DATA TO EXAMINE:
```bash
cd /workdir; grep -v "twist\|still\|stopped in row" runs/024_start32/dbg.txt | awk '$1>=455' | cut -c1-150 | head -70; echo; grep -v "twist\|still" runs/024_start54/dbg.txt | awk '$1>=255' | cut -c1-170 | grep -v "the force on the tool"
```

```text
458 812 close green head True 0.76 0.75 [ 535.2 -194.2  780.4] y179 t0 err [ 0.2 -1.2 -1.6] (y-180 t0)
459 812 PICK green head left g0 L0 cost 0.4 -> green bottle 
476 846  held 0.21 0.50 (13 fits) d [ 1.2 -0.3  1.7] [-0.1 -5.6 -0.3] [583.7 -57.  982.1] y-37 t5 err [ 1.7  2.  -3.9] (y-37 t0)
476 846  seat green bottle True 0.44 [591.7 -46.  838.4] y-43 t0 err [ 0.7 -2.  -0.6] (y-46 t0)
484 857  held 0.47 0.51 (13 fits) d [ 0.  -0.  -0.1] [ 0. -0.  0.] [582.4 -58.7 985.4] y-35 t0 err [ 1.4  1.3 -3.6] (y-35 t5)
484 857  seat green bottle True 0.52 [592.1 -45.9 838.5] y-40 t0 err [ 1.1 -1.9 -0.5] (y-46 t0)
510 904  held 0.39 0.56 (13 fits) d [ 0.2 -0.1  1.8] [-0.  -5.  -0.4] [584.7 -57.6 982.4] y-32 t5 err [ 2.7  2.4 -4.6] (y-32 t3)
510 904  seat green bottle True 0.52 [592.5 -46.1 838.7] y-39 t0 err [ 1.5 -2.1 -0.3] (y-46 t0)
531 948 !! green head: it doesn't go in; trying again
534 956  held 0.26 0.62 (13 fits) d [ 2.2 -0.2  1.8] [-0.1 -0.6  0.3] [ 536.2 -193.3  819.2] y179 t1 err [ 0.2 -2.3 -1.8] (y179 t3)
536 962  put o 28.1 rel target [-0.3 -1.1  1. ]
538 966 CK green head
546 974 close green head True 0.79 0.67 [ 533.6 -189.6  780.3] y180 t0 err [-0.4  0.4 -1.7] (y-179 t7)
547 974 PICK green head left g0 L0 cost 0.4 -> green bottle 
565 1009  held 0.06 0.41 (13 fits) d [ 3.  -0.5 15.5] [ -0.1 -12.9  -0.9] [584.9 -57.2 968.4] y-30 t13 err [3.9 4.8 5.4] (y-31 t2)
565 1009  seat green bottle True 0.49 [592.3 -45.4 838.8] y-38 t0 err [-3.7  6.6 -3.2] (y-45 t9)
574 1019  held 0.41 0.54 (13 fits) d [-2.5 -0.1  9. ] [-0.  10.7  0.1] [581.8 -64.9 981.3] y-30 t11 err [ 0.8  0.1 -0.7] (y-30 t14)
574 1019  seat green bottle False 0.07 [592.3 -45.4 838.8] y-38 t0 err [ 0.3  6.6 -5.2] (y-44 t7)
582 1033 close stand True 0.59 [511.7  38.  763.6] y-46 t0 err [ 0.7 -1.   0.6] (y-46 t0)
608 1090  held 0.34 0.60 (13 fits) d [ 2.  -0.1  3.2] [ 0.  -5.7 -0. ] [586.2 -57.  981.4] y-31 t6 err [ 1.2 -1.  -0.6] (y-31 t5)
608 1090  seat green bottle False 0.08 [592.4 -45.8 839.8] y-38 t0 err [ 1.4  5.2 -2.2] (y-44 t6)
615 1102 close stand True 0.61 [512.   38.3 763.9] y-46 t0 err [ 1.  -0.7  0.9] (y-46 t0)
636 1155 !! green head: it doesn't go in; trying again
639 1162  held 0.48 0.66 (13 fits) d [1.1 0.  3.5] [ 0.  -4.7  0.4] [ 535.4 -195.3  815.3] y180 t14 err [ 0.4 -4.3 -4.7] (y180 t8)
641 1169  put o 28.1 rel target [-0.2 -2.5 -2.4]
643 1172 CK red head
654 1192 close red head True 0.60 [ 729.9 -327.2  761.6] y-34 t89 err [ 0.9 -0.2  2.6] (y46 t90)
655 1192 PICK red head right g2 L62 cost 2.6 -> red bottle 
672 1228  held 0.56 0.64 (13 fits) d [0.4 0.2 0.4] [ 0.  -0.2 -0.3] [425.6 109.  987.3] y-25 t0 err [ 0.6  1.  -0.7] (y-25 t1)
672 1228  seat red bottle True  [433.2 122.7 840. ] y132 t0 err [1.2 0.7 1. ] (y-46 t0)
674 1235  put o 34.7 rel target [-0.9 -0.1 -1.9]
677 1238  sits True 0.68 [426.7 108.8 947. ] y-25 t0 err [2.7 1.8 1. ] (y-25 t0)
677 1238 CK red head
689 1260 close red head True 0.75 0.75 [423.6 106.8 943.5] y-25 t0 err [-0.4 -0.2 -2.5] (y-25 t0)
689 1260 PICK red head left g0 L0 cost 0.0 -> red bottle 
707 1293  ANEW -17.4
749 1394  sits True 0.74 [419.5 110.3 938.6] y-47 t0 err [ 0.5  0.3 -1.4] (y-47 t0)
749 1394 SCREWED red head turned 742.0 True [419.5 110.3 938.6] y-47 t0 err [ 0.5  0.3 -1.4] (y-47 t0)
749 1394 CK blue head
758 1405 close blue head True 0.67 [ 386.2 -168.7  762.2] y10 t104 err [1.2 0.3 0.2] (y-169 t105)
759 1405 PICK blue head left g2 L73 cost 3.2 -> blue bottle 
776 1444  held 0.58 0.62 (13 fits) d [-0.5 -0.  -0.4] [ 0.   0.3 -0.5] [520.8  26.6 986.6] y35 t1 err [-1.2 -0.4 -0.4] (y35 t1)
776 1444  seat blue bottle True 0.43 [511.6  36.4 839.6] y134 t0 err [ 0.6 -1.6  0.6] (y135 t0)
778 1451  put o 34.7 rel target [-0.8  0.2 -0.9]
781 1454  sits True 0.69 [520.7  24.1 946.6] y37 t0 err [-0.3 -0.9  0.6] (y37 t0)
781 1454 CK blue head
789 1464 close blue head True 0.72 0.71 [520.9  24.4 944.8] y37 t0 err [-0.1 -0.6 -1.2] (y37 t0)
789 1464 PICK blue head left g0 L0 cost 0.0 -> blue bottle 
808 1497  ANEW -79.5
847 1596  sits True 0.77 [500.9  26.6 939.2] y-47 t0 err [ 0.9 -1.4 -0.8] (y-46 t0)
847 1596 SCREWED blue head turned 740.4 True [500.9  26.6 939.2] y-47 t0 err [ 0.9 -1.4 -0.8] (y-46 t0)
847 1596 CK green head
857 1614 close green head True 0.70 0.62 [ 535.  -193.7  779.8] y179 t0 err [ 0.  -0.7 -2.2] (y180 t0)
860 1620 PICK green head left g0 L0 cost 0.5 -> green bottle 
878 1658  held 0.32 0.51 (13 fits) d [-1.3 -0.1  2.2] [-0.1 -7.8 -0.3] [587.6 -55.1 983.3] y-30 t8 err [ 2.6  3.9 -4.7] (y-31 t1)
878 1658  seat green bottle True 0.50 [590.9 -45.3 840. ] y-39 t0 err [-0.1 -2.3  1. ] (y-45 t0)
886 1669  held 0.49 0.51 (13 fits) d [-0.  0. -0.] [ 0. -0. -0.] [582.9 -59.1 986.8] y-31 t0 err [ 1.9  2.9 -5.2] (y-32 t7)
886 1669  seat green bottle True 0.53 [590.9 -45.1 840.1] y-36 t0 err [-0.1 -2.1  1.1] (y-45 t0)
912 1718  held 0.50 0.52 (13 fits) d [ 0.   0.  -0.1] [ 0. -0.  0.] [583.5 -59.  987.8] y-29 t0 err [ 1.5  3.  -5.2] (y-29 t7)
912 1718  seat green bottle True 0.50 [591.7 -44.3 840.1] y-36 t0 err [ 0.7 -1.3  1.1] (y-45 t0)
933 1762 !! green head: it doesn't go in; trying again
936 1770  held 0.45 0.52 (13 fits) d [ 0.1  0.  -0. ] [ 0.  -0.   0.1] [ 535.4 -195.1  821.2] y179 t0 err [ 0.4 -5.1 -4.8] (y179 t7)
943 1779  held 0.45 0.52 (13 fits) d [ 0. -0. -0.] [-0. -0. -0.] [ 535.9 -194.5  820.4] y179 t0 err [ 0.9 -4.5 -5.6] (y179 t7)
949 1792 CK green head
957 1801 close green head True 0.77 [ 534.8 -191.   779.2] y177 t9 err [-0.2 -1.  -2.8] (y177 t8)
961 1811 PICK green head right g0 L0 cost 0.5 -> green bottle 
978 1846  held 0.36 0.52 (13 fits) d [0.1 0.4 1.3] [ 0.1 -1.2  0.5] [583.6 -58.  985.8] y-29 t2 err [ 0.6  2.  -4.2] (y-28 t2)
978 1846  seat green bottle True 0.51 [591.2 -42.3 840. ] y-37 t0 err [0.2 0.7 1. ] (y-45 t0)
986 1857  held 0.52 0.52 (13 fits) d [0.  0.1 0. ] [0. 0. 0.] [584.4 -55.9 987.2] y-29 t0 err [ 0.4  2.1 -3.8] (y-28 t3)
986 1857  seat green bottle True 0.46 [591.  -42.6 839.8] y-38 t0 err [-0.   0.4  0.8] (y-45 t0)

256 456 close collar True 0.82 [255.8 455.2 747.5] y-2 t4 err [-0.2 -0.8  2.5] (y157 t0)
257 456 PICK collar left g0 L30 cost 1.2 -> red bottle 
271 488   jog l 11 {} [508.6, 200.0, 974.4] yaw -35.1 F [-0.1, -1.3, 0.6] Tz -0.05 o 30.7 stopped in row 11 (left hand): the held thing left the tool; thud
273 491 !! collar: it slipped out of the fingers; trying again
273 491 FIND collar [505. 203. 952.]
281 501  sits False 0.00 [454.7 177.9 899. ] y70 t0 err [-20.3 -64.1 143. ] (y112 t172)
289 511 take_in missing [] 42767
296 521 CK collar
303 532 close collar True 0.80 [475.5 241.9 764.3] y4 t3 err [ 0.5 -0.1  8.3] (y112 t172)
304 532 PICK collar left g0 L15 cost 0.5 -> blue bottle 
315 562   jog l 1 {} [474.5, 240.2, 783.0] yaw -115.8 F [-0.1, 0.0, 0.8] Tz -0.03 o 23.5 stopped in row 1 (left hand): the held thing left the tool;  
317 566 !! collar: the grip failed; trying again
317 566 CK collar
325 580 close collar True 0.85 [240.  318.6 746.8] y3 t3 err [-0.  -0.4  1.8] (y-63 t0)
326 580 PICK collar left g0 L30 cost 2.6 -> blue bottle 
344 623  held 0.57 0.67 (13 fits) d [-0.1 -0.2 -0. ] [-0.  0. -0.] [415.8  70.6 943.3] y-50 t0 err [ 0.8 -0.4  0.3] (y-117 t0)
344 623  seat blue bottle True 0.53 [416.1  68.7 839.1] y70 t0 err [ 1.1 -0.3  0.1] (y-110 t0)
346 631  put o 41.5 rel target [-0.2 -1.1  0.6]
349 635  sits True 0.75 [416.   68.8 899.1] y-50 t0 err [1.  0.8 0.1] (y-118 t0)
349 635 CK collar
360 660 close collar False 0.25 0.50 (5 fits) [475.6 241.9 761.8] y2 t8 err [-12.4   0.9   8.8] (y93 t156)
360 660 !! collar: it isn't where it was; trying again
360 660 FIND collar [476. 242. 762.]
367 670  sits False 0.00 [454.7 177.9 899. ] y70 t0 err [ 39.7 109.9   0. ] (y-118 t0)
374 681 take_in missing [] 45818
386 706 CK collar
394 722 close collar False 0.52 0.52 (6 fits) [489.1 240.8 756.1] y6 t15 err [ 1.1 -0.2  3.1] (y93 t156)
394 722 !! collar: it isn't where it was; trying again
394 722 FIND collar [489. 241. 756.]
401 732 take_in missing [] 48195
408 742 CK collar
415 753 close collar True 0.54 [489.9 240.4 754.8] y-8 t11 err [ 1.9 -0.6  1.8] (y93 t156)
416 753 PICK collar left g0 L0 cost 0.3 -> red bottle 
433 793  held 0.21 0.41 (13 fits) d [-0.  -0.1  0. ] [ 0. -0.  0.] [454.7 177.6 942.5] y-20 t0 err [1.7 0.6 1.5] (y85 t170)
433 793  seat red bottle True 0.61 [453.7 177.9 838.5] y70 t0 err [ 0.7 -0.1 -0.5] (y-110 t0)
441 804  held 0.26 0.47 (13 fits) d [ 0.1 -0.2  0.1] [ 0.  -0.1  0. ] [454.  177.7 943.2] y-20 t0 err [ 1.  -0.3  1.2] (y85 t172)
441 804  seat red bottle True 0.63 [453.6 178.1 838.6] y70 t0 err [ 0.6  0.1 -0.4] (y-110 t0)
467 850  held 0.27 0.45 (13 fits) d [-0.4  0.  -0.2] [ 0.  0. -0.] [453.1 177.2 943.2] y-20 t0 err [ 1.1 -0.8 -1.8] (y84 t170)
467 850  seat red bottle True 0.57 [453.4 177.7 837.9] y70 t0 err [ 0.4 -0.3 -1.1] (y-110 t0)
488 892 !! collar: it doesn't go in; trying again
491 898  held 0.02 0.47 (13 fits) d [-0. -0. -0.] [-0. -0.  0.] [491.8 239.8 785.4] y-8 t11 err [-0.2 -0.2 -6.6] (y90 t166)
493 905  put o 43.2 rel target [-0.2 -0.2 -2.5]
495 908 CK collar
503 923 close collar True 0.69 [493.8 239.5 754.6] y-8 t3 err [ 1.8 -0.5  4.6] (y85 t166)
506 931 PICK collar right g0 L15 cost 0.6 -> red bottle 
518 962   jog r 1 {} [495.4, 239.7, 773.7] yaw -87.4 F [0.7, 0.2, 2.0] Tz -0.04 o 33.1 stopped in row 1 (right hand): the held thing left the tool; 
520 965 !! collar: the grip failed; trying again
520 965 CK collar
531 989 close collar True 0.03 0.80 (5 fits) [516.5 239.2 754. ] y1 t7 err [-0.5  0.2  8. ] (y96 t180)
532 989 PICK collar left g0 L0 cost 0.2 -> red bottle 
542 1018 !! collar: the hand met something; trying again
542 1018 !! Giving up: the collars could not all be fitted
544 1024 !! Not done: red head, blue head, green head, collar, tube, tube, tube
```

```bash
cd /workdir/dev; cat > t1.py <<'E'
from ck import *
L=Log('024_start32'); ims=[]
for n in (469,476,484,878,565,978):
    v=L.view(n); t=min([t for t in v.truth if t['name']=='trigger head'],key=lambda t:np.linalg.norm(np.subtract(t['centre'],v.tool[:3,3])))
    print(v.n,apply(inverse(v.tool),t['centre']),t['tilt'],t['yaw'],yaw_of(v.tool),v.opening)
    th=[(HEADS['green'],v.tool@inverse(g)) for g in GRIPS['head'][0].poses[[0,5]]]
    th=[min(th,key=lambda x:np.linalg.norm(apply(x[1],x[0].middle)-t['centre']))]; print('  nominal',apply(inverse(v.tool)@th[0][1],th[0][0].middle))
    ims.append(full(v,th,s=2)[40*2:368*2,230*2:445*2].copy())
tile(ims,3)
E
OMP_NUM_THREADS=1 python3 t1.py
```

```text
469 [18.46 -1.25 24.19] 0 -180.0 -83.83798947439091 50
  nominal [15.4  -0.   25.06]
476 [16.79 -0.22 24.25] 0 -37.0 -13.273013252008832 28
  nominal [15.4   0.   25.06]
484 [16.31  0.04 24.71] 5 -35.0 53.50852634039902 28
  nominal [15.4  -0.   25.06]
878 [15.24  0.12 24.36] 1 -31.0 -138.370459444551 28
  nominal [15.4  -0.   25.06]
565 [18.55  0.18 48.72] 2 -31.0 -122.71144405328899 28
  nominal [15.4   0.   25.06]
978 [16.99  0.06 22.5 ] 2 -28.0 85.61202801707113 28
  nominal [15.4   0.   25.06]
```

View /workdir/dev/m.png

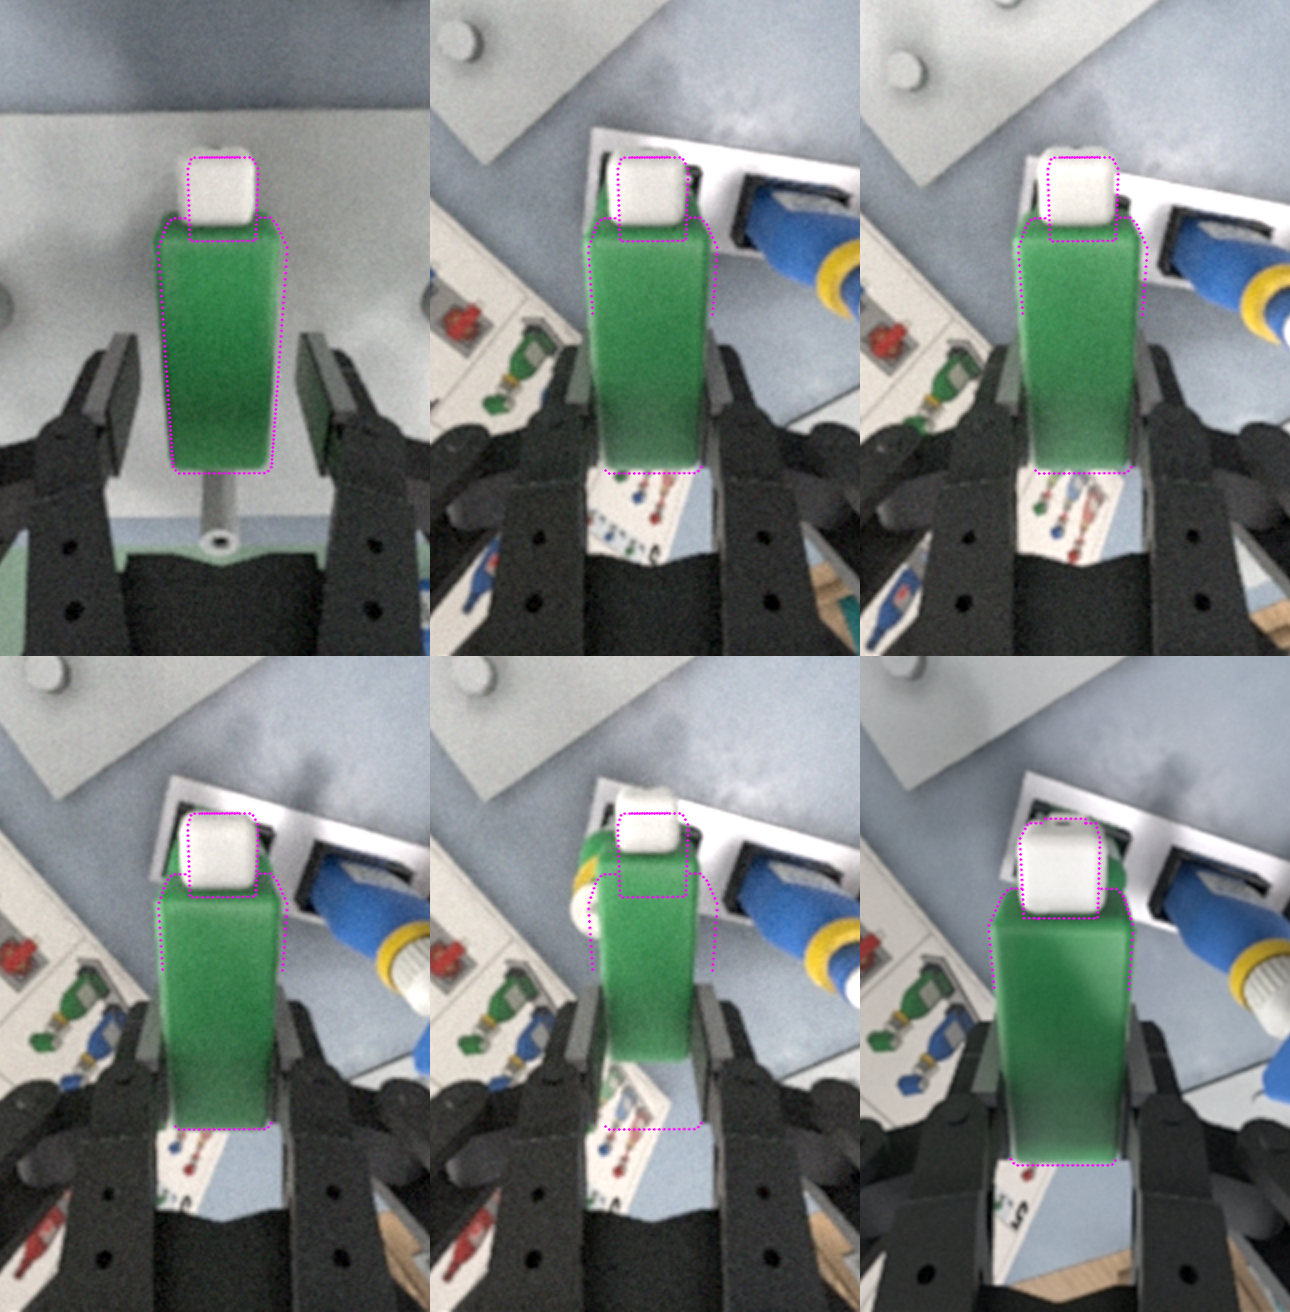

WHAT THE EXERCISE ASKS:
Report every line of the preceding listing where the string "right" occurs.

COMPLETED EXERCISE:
655 1192 PICK red head right g2 L62 cost 2.6 -> red bottle 
961 1811 PICK green head right g0 L0 cost 0.5 -> green bottle 
506 931 PICK collar right g0 L15 cost 0.6 -> red bottle 
518 962   jog r 1 {} [495.4, 239.7, 773.7] yaw -87.4 F [0.7, 0.2, 2.0] Tz -0.04 o 33.1 stopped in row 1 (right hand): the held thing left the tool; 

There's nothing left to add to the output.